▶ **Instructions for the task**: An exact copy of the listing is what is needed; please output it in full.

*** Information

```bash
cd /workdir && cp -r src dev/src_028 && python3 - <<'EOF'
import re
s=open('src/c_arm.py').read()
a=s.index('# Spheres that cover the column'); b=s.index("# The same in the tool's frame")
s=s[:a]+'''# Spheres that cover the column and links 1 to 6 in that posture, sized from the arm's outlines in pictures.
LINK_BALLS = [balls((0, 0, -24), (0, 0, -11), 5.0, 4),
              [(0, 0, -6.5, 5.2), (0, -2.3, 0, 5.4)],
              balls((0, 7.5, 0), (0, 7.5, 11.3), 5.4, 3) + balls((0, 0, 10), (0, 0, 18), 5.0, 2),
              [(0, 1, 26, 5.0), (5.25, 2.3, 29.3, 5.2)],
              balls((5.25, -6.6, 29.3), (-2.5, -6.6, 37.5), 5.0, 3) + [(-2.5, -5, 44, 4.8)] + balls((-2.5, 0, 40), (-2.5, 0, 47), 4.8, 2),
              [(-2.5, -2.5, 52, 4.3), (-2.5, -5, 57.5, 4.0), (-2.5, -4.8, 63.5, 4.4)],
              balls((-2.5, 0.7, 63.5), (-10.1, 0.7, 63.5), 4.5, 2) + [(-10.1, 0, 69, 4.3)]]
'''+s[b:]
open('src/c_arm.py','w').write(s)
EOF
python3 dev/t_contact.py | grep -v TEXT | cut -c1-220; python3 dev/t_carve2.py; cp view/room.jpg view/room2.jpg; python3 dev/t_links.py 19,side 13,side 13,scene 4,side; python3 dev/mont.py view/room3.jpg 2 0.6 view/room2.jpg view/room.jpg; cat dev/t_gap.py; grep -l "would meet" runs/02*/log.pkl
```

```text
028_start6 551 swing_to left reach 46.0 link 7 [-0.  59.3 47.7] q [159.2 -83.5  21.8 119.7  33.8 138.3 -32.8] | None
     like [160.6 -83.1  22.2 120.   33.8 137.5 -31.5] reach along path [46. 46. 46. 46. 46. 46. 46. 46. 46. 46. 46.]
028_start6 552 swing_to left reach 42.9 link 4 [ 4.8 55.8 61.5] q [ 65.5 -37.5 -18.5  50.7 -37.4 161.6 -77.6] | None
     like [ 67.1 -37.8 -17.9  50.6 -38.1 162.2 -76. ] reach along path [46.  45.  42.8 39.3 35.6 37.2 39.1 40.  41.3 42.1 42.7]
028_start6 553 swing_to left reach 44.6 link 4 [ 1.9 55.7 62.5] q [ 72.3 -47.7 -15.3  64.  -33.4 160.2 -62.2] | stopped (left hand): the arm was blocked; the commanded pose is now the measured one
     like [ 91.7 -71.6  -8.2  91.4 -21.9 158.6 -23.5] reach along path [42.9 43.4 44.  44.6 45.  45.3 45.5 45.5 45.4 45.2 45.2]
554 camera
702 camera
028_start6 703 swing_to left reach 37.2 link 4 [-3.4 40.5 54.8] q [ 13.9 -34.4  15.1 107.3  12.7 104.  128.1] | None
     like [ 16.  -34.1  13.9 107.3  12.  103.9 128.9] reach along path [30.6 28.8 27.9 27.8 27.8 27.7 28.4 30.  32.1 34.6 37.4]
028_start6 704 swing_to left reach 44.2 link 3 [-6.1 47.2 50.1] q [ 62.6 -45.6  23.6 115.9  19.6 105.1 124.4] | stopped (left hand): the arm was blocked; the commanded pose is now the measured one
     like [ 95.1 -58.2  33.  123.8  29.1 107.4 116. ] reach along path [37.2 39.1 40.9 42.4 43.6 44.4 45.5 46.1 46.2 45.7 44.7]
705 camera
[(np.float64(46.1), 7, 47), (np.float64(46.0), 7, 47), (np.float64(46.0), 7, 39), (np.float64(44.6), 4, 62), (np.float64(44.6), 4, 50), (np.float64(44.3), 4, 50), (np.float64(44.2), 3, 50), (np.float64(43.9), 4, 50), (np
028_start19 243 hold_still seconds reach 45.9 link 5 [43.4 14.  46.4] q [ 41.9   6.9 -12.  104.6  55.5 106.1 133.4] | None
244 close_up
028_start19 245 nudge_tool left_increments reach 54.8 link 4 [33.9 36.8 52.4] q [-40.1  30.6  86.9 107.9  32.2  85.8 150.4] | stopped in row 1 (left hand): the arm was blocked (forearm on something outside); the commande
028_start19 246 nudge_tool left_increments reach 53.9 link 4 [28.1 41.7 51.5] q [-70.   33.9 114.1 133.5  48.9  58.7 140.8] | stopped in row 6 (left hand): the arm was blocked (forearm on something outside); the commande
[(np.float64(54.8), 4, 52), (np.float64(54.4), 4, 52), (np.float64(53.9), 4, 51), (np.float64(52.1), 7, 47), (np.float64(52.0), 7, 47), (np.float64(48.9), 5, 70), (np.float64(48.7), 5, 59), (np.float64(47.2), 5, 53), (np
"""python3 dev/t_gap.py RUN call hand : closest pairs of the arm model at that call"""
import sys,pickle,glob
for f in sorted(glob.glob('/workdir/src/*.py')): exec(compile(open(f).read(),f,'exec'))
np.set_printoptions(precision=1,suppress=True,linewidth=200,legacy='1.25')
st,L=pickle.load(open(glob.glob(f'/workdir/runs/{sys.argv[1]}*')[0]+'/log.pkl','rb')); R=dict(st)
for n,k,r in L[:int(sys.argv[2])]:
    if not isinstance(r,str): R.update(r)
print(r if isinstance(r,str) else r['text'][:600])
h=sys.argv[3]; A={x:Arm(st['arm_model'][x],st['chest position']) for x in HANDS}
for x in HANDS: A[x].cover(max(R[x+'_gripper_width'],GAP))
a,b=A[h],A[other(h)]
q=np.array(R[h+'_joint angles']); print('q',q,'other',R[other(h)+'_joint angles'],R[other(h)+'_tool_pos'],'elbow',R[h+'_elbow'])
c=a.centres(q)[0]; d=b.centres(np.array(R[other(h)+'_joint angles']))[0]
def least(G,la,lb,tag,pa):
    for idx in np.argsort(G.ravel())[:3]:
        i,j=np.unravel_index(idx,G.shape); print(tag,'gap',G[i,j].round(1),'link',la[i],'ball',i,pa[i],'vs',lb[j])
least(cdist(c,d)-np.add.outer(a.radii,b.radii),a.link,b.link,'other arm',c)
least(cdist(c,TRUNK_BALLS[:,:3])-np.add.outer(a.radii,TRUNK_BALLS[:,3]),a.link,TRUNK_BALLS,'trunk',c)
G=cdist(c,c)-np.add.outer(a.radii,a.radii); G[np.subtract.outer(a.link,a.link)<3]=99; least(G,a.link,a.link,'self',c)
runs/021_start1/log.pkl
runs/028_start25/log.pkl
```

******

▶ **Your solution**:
```bash
cd /workdir && cp -r src dev/src_028 && python3 - <<'EOF'
import re
s=open('src/c_arm.py').read()
a=s.index('# Spheres that cover the column'); b=s.index("# The same in the tool's frame")
s=s[:a]+'''# Spheres that cover the column and links 1 to 6 in that posture, sized from the arm's outlines in pictures.
LINK_BALLS = [balls((0, 0, -24), (0, 0, -11), 5.0, 4),
              [(0, 0, -6.5, 5.2), (0, -2.3, 0, 5.4)],
              balls((0, 7.5, 0), (0, 7.5, 11.3), 5.4, 3) + balls((0, 0, 10), (0, 0, 18), 5.0, 2),
              [(0, 1, 26, 5.0), (5.25, 2.3, 29.3, 5.2)],
              balls((5.25, -6.6, 29.3), (-2.5, -6.6, 37.5), 5.0, 3) + [(-2.5, -5, 44, 4.8)] + balls((-2.5, 0, 40), (-2.5, 0, 47), 4.8, 2),
              [(-2.5, -2.5, 52, 4.3), (-2.5, -5, 57.5, 4.0), (-2.5, -4.8, 63.5, 4.4)],
              balls((-2.5, 0.7, 63.5), (-10.1, 0.7, 63.5), 4.5, 2) + [(-10.1, 0, 69, 4.3)]]
'''+s[b:]
open('src/c_arm.py','w').write(s)
EOF
python3 dev/t_contact.py | grep -v TEXT | cut -c1-220; python3 dev/t_carve2.py; cp view/room.jpg view/room2.jpg; python3 dev/t_links.py 19,side 13,side 13,scene 4,side; python3 dev/mont.py view/room3.jpg 2 0.6 view/room2.jpg view/room.jpg; cat dev/t_gap.py; grep -l "would meet" runs/02*/log.pkl
```

```text
028_start6 551 swing_to left reach 46.0 link 7 [-0.  59.3 47.7] q [159.2 -83.5  21.8 119.7  33.8 138.3 -32.8] | None
     like [160.6 -83.1  22.2 120.   33.8 137.5 -31.5] reach along path [46. 46. 46. 46. 46. 46. 46. 46. 46. 46. 46.]
028_start6 552 swing_to left reach 42.9 link 4 [ 4.8 55.8 61.5] q [ 65.5 -37.5 -18.5  50.7 -37.4 161.6 -77.6] | None
     like [ 67.1 -37.8 -17.9  50.6 -38.1 162.2 -76. ] reach along path [46.  45.  42.8 39.3 35.6 37.2 39.1 40.  41.3 42.1 42.7]
028_start6 553 swing_to left reach 44.6 link 4 [ 1.9 55.7 62.5] q [ 72.3 -47.7 -15.3  64.  -33.4 160.2 -62.2] | stopped (left hand): the arm was blocked; the commanded pose is now the measured one
     like [ 91.7 -71.6  -8.2  91.4 -21.9 158.6 -23.5] reach along path [42.9 43.4 44.  44.6 45.  45.3 45.5 45.5 45.4 45.2 45.2]
554 camera
702 camera
028_start6 703 swing_to left reach 37.2 link 4 [-3.4 40.5 54.8] q [ 13.9 -34.4  15.1 107.3  12.7 104.  128.1] | None
     like [ 16.  -34.1  13.9 107.3  12.  103.9 128.9] reach along path [30.6 28.8 27.9 27.8 27.8 27.7 28.4 30.  32.1 34.6 37.4]
028_start6 704 swing_to left reach 44.2 link 3 [-6.1 47.2 50.1] q [ 62.6 -45.6  23.6 115.9  19.6 105.1 124.4] | stopped (left hand): the arm was blocked; the commanded pose is now the measured one
     like [ 95.1 -58.2  33.  123.8  29.1 107.4 116. ] reach along path [37.2 39.1 40.9 42.4 43.6 44.4 45.5 46.1 46.2 45.7 44.7]
705 camera
[(np.float64(46.1), 7, 47), (np.float64(46.0), 7, 47), (np.float64(46.0), 7, 39), (np.float64(44.6), 4, 62), (np.float64(44.6), 4, 50), (np.float64(44.3), 4, 50), (np.float64(44.2), 3, 50), (np.float64(43.9), 4, 50), (np
028_start19 243 hold_still seconds reach 45.9 link 5 [43.4 14.  46.4] q [ 41.9   6.9 -12.  104.6  55.5 106.1 133.4] | None
244 close_up
028_start19 245 nudge_tool left_increments reach 54.8 link 4 [33.9 36.8 52.4] q [-40.1  30.6  86.9 107.9  32.2  85.8 150.4] | stopped in row 1 (left hand): the arm was blocked (forearm on something outside); the commande
028_start19 246 nudge_tool left_increments reach 53.9 link 4 [28.1 41.7 51.5] q [-70.   33.9 114.1 133.5  48.9  58.7 140.8] | stopped in row 6 (left hand): the arm was blocked (forearm on something outside); the commande
[(np.float64(54.8), 4, 52), (np.float64(54.4), 4, 52), (np.float64(53.9), 4, 51), (np.float64(52.1), 7, 47), (np.float64(52.0), 7, 47), (np.float64(48.9), 5, 70), (np.float64(48.7), 5, 59), (np.float64(47.2), 5, 53), (np
"""python3 dev/t_gap.py RUN call hand : closest pairs of the arm model at that call"""
import sys,pickle,glob
for f in sorted(glob.glob('/workdir/src/*.py')): exec(compile(open(f).read(),f,'exec'))
np.set_printoptions(precision=1,suppress=True,linewidth=200,legacy='1.25')
st,L=pickle.load(open(glob.glob(f'/workdir/runs/{sys.argv[1]}*')[0]+'/log.pkl','rb')); R=dict(st)
for n,k,r in L[:int(sys.argv[2])]:
    if not isinstance(r,str): R.update(r)
print(r if isinstance(r,str) else r['text'][:600])
h=sys.argv[3]; A={x:Arm(st['arm_model'][x],st['chest position']) for x in HANDS}
for x in HANDS: A[x].cover(max(R[x+'_gripper_width'],GAP))
a,b=A[h],A[other(h)]
q=np.array(R[h+'_joint angles']); print('q',q,'other',R[other(h)+'_joint angles'],R[other(h)+'_tool_pos'],'elbow',R[h+'_elbow'])
c=a.centres(q)[0]; d=b.centres(np.array(R[other(h)+'_joint angles']))[0]
def least(G,la,lb,tag,pa):
    for idx in np.argsort(G.ravel())[:3]:
        i,j=np.unravel_index(idx,G.shape); print(tag,'gap',G[i,j].round(1),'link',la[i],'ball',i,pa[i],'vs',lb[j])
least(cdist(c,d)-np.add.outer(a.radii,b.radii),a.link,b.link,'other arm',c)
least(cdist(c,TRUNK_BALLS[:,:3])-np.add.outer(a.radii,TRUNK_BALLS[:,3]),a.link,TRUNK_BALLS,'trunk',c)
G=cdist(c,c)-np.add.outer(a.radii,a.radii); G[np.subtract.outer(a.link,a.link)<3]=99; least(G,a.link,a.link,'self',c)
runs/021_start1/log.pkl
runs/028_start25/log.pkl
```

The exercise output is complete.